Question

Millimetre-wave radar generates a narrower beam than conventional microwave radar, making it less vulnerable to antiradar missiles than conventional radar. (a) Calculate the angular width $\mathbf{2}\mathit{\theta }$of the central maximum, from first minimum to first minimum, produced by a 220 GHz radar beam emitted by a 55.0-cm diameter circular antenna. (The frequency is chosen to coincide with a low-absorption atmospheric “window.”) (b) What is $\mathbf{2}\mathit{\theta }$ for a more conventional circular antenna that has a diameter of 2.3 m and emits at wavelength 1.6 cm?

Short answer

(a) The angular width$2\theta$ of the central maximum is$0.346°$ .

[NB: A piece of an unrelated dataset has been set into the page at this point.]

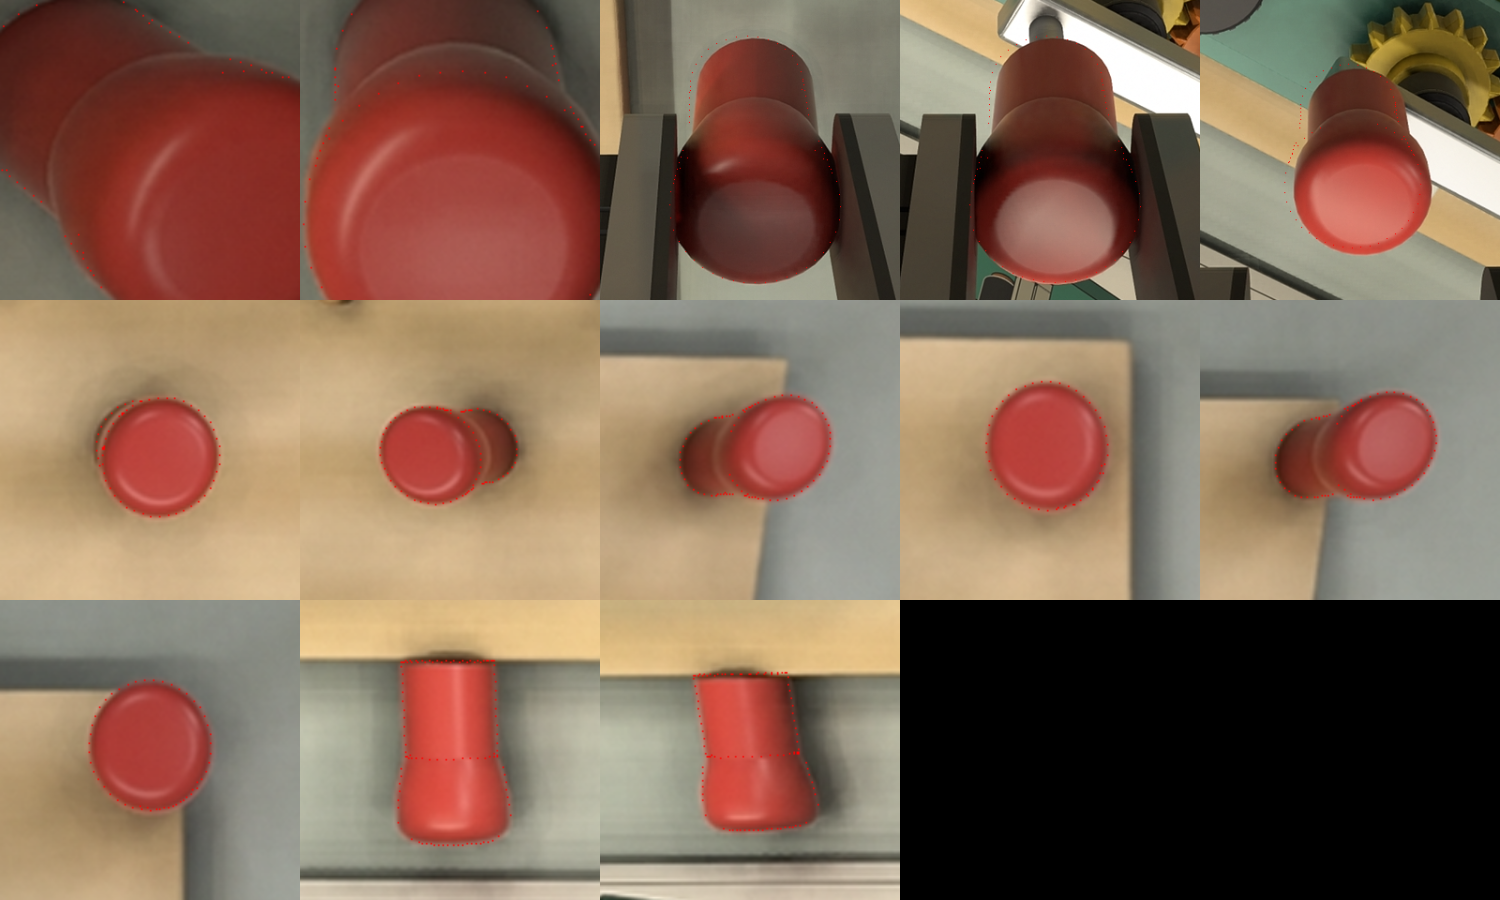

(b) The value of$2\theta$ for a more conventional circular antenna is $0.97°$.

Step-by-step solution

Concept/Significance of first minima in diffraction pattern

The angle corresponding to the first minima in diffraction pattern is given by,

$$\begin{gathered} \mathit{s}\mathit{i}\mathit{n}\mathit{\theta }\mathbf{=}\mathbf{1}\mathbf{.}\mathbf{22}\frac{\mathbf{\lambda }}{\mathbf{d}} \\ \mathit{\theta }\mathbf{=}\mathit{s}\mathit{i}{\mathit{n}}^{\mathbf{-}\mathbf{1}}\left(1.22\frac{\lambda }{d}\right) \end{gathered}$$ ….. (1)

(a) Find the angular width 2θ of the central maximum

Find the wavelength as follows.

$$\begin{gathered} \lambda =\frac{c}{f} \\ =\frac{3\times {10}^8}{220\times {10}^9} \\ =1.36\times {10}^{-3}\text{m} \end{gathered}$$

Substitute $0.55\text{m}$for d and$1.36\times {10}^{-3}\text{m}$ for $\lambda$in equation (1).

$$\begin{gathered} \theta ={\sin }^{-1}\left(\frac{1.22\left(1.36\times {10}^{-3}\text{m}\right)}{0.55\text{m}}\right) \\ \theta ={\sin }^{-1}\left(3.0167\times {10}^{-3}\right) \\ \theta =0.1728 \\ 2\theta \approx 0.346° \end{gathered}$$

Therefore, the angular width $2\theta$of the central maximum is $0.346°$.

(b) Find the value of for a more conventional circular antenna

Substitute$2.3\text{m}$ for d and $1.6\times {10}^{-2}\text{m}$for $\lambda$in equation (1).

$$\begin{gathered} \theta ={\sin }^{-1}\left(\frac{1.22\left(1.6\times {10}^{-2}\text{m}\right)}{2.3\text{m}}\right) \\ \theta ={\sin }^{-1}\left(8.487\times {10}^{-3}\right) \\ \theta =0.486° \\ 2\theta \approx 0.97° \end{gathered}$$

Therefore, the value of $2\theta$for a more conventional circular antenna is $0.97°$.